The numbers don’t even come close to agreeing with Nunn’s assertion. With an average of 14.8 points per game, Nunn ranks only ninth in the league in scoring, with an average output roughly 25% lower than league leader Mike James, who also happens to be the competition’s all-time leading scorer.
In terms of assists, Nunn’s 3.0 dimes per night don’t even rank in the EuroLeague’s top 25, and neither do his – let's be honest – mediocre shooting percentages of 45.3% from two-point range and 36.4% from beyond the arc.
In fact, considering his average PIR of 10.1 - considerably lower than Kostas Sloukas, Jerian Grant, Dinos Mitoglou and Mathias Lessort, and exactly the same as Marius Grigonis – it would be difficult to argue that Nunn is the best offensive player in his team, never mind the whole league.
But that’s not the point. The point is that coach Ataman’s unshakeable belief in his own abilities is trickling down into his team.
Over the last few years, Panathinaikos has been a sorry story of underachievement, finishing 16th, 13th, and 17th in the last three seasons and rarely looking like a playoffs team, never mind a Final Four contender.
Turning around that sequence requires more than just talent.
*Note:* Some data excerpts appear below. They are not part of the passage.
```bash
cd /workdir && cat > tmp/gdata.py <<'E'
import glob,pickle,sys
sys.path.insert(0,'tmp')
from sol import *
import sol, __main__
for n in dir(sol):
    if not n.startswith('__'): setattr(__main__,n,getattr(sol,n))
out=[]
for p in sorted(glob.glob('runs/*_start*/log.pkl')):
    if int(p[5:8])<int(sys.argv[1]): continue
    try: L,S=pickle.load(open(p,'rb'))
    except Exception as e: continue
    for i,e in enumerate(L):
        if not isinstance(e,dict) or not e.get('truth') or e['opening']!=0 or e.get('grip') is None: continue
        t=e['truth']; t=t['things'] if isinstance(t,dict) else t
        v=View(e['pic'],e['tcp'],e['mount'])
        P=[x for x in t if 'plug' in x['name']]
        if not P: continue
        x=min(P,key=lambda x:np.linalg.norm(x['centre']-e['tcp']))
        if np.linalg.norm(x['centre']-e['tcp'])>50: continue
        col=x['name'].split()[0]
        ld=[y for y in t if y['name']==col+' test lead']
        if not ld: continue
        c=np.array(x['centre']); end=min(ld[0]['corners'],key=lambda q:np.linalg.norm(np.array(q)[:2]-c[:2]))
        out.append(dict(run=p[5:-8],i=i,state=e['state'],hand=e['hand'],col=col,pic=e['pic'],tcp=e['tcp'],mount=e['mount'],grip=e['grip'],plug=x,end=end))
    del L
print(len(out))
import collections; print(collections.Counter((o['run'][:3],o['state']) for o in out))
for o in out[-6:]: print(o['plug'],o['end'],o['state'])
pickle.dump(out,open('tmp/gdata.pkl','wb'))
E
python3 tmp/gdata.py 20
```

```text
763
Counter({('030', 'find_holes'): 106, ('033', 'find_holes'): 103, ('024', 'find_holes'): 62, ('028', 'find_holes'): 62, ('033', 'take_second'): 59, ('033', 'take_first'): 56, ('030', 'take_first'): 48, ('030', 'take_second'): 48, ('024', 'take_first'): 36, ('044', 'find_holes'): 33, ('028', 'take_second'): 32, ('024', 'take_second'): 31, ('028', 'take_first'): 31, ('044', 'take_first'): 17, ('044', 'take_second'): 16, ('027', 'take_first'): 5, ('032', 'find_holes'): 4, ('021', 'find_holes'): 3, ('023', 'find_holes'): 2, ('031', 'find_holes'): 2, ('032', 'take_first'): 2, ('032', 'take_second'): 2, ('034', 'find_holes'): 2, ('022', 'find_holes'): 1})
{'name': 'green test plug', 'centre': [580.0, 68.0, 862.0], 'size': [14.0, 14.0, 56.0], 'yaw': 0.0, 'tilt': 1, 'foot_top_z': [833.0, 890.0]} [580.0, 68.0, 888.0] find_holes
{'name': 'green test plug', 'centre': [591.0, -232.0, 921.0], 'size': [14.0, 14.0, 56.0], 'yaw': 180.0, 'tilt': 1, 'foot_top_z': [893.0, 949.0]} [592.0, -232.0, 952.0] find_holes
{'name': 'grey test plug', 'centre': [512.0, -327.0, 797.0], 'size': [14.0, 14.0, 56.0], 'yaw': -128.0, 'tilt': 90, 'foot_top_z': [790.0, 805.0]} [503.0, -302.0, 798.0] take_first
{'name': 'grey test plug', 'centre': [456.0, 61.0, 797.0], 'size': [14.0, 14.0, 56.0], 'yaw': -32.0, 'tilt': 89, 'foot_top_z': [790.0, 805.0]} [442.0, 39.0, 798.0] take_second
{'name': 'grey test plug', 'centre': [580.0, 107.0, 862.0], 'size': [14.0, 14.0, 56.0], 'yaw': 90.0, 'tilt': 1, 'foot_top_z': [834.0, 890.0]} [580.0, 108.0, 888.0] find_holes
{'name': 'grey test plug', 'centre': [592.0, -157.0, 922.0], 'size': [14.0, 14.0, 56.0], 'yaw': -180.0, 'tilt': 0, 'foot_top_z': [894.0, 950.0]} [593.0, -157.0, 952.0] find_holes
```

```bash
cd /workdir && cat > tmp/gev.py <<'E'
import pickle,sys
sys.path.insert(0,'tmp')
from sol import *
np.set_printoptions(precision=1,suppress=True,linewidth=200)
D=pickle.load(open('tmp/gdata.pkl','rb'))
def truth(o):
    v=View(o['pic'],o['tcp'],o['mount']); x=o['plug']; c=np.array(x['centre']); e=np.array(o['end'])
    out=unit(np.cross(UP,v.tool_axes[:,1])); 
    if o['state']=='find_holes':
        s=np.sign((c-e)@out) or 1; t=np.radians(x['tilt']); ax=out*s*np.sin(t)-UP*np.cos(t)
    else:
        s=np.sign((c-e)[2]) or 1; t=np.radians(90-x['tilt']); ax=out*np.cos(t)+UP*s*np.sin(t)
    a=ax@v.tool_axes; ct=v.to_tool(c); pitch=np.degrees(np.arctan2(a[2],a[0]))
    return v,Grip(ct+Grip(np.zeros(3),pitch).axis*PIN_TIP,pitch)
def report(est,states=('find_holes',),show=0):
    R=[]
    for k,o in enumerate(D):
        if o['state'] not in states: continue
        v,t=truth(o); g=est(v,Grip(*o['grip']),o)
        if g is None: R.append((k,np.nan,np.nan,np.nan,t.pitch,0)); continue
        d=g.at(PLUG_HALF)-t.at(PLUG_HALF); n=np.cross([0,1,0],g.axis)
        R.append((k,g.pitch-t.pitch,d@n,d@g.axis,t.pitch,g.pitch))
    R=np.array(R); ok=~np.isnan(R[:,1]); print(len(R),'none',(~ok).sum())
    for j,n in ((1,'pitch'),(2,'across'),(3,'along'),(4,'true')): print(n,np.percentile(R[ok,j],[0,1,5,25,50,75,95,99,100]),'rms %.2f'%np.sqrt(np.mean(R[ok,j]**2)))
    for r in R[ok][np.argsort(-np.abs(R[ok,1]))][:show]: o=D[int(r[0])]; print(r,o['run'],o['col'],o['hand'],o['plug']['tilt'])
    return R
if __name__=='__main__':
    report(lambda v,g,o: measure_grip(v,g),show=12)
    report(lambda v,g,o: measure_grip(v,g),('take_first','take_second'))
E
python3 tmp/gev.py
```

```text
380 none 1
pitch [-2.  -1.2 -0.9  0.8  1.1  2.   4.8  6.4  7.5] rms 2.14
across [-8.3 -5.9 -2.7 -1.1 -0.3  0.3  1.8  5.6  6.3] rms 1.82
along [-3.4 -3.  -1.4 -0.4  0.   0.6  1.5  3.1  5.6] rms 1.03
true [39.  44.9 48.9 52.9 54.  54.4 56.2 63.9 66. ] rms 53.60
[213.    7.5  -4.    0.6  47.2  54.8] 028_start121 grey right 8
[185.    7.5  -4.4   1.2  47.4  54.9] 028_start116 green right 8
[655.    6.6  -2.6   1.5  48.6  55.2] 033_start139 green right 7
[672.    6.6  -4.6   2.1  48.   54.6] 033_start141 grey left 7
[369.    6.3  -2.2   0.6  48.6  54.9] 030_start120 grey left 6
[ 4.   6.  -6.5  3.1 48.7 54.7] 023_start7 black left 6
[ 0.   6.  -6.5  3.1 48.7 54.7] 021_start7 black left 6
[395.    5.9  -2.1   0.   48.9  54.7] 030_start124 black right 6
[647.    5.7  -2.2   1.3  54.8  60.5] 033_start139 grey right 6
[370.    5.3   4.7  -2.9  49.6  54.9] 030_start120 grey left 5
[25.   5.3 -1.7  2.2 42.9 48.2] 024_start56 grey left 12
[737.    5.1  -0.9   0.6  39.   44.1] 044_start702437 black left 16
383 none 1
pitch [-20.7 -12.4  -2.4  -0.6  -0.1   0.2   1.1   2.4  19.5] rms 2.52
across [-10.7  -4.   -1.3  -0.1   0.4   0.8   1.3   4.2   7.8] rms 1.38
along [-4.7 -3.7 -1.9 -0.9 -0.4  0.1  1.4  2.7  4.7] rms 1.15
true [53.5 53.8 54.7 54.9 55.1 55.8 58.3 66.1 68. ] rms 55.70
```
It also requires a mindset shift, the nature of which Ataman successfully instilled at Efes, another perennial underachiever before he turned the Turkish team into back-to-back champions.
So it doesn’t matter whether Nunn’s claim to be the best offensive player in the league is somewhat over-inflated. What matters is that with a must-win game tied up on the last possession, he had the ability and the confidence to calmly dribble the ball towards the Virtus basket, wait until the shot clock had almost expired and then casually flip up a game-winning floater that keeps Panathinaikos’s Final Four ambitions very much on track.
Let's see how far that confidence can take them.